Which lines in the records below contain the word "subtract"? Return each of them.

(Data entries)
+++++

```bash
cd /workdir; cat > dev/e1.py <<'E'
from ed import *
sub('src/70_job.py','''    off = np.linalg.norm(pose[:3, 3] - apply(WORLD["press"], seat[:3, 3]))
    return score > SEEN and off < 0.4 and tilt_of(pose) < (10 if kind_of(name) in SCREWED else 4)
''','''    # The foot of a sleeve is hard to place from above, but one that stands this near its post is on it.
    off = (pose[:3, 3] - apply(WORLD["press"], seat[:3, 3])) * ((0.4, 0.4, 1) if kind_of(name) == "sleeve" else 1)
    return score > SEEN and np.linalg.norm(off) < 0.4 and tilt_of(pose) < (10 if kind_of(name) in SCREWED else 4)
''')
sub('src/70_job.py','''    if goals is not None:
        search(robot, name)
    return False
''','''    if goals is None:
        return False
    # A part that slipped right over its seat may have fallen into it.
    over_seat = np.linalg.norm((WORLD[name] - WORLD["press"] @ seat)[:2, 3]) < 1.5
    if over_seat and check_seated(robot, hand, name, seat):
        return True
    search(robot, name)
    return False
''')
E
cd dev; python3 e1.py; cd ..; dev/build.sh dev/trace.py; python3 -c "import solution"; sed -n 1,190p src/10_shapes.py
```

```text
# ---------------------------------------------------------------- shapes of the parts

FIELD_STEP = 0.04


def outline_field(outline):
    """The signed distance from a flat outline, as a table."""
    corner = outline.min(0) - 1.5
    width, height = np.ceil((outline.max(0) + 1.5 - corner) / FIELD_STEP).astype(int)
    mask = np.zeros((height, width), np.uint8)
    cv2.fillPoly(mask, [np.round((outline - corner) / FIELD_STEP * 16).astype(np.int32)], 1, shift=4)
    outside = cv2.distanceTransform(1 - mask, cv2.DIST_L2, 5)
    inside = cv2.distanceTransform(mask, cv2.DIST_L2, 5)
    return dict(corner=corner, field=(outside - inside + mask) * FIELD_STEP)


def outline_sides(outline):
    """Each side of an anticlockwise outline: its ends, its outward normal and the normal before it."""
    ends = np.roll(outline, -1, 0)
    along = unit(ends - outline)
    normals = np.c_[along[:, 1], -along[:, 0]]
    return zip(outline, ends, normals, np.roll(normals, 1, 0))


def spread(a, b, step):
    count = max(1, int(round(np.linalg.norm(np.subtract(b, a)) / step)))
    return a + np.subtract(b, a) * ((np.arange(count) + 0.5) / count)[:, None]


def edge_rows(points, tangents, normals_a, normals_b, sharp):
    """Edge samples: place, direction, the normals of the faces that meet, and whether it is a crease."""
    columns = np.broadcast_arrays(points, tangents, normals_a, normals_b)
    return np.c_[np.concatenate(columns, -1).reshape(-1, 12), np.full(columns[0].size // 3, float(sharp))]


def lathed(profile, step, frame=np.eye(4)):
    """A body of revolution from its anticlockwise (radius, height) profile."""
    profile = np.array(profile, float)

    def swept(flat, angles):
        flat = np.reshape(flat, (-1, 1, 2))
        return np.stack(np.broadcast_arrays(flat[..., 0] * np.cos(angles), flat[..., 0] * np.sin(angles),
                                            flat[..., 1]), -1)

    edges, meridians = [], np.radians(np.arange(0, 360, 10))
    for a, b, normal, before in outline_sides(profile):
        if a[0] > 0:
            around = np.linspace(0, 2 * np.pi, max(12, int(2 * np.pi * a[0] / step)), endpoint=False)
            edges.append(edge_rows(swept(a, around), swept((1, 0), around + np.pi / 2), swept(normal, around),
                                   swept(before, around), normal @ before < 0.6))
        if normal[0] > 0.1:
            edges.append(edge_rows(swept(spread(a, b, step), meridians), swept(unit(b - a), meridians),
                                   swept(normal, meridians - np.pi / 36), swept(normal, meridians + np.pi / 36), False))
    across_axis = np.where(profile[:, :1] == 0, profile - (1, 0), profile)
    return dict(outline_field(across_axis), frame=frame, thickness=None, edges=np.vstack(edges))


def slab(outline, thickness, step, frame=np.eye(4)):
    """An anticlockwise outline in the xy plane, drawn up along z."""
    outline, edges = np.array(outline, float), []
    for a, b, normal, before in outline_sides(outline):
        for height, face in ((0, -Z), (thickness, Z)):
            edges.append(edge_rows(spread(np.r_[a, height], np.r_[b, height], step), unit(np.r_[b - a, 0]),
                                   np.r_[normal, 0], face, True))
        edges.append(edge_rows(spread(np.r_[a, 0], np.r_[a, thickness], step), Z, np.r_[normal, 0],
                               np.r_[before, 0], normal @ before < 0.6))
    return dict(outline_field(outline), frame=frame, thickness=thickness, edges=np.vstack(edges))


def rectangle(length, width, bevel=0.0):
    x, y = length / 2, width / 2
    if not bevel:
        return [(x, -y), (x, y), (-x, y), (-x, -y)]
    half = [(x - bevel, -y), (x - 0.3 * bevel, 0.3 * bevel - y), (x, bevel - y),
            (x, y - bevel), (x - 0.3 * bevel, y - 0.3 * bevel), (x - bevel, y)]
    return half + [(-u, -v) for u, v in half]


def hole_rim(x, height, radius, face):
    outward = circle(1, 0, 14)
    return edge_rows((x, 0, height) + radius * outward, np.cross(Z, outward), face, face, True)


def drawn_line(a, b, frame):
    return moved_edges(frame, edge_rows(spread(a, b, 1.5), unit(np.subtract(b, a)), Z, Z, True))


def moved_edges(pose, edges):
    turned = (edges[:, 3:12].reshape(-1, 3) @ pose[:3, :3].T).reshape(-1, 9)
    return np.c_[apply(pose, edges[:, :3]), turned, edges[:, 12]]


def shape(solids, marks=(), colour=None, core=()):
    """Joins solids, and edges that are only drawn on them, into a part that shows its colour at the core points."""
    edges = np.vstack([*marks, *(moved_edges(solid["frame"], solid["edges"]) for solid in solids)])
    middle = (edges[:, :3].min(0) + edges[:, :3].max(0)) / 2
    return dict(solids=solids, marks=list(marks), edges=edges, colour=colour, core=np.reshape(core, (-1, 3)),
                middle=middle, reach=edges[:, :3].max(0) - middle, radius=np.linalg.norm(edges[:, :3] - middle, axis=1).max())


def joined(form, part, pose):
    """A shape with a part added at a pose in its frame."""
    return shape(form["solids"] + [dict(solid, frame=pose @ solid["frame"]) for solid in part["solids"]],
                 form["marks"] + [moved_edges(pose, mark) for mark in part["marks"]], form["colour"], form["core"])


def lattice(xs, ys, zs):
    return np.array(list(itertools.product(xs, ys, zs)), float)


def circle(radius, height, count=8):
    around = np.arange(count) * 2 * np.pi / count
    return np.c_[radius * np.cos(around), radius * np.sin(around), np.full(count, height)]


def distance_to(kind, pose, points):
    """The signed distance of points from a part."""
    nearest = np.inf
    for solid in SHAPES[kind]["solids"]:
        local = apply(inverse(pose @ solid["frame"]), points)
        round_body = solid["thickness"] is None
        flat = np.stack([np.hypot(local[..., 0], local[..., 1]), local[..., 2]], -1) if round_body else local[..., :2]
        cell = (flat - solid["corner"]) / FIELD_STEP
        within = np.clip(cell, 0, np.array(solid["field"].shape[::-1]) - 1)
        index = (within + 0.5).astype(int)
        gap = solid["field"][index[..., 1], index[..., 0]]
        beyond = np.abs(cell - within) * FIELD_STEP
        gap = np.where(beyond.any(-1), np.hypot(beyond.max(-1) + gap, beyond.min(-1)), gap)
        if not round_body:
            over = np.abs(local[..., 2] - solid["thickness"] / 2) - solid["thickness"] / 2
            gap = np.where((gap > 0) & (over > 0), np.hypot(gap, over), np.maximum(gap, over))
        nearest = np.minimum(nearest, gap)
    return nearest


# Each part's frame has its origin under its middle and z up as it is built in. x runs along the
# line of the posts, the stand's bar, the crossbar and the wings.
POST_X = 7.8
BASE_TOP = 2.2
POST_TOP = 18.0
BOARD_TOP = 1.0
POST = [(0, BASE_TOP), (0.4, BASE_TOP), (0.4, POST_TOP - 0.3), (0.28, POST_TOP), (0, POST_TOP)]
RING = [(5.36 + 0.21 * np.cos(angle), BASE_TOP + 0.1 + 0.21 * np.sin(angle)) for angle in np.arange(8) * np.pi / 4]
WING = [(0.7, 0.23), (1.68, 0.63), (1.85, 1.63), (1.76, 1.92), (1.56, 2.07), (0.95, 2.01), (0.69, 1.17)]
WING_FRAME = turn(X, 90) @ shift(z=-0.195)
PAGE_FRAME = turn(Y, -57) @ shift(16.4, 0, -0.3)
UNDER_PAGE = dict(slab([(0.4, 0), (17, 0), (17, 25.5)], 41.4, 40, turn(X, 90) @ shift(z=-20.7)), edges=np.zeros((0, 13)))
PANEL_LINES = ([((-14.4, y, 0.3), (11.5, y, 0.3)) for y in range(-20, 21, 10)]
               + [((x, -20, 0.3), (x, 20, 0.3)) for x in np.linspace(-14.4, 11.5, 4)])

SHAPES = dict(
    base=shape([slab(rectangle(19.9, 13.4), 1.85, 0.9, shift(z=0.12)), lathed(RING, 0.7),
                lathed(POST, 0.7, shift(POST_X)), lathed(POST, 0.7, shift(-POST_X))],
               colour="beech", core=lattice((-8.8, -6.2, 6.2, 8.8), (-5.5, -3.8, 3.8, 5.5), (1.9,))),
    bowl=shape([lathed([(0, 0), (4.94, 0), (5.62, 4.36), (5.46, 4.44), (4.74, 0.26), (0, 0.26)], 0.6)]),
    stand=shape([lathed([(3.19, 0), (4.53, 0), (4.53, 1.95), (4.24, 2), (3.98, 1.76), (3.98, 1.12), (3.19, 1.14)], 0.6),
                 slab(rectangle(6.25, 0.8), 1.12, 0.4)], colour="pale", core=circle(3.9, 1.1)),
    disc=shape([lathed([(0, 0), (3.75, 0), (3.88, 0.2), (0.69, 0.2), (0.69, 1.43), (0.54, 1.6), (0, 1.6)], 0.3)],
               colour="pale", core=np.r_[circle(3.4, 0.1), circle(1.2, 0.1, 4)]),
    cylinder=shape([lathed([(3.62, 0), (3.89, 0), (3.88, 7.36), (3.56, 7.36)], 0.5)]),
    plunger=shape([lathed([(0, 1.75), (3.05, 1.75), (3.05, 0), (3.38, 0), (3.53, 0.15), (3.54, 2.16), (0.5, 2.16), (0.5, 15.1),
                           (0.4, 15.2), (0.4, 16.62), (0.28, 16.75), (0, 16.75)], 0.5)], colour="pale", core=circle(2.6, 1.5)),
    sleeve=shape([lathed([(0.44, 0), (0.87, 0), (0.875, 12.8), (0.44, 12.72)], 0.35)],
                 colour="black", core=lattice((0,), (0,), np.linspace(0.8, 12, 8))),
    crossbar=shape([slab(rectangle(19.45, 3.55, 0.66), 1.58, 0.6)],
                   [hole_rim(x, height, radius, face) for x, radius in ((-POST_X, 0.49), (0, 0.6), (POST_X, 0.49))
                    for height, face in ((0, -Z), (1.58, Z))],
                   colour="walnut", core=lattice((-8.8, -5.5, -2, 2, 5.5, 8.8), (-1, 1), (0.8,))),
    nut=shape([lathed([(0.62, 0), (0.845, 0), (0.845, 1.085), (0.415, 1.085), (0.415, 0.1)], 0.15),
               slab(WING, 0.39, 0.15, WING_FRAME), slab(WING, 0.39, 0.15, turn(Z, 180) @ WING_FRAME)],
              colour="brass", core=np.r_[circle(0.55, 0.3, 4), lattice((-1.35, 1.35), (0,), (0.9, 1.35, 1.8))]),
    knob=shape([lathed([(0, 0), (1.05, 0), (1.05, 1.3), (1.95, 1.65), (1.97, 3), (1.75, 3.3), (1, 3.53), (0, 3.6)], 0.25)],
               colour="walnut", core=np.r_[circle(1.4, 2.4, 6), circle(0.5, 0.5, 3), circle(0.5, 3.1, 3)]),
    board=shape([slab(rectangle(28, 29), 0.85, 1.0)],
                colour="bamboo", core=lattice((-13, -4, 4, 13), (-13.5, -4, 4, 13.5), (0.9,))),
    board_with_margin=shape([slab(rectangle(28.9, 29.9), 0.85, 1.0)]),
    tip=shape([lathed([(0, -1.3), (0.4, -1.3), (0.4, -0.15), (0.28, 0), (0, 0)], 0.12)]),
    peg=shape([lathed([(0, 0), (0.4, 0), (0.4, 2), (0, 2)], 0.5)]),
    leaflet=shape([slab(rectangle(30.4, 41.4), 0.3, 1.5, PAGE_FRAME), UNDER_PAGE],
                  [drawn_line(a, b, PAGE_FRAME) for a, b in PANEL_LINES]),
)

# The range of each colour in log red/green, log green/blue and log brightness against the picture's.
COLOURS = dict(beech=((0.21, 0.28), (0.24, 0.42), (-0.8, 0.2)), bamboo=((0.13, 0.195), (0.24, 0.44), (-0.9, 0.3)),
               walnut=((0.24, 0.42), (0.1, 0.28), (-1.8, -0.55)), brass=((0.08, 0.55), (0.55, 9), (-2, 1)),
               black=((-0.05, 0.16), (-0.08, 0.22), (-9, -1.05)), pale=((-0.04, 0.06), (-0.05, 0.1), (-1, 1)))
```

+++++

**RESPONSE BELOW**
    count = max(1, int(round(np.linalg.norm(np.subtract(b, a)) / step)))
    return a + np.subtract(b, a) * ((np.arange(count) + 0.5) / count)[:, None]
    return moved_edges(frame, edge_rows(spread(a, b, 1.5), unit(np.subtract(b, a)), Z, Z, True))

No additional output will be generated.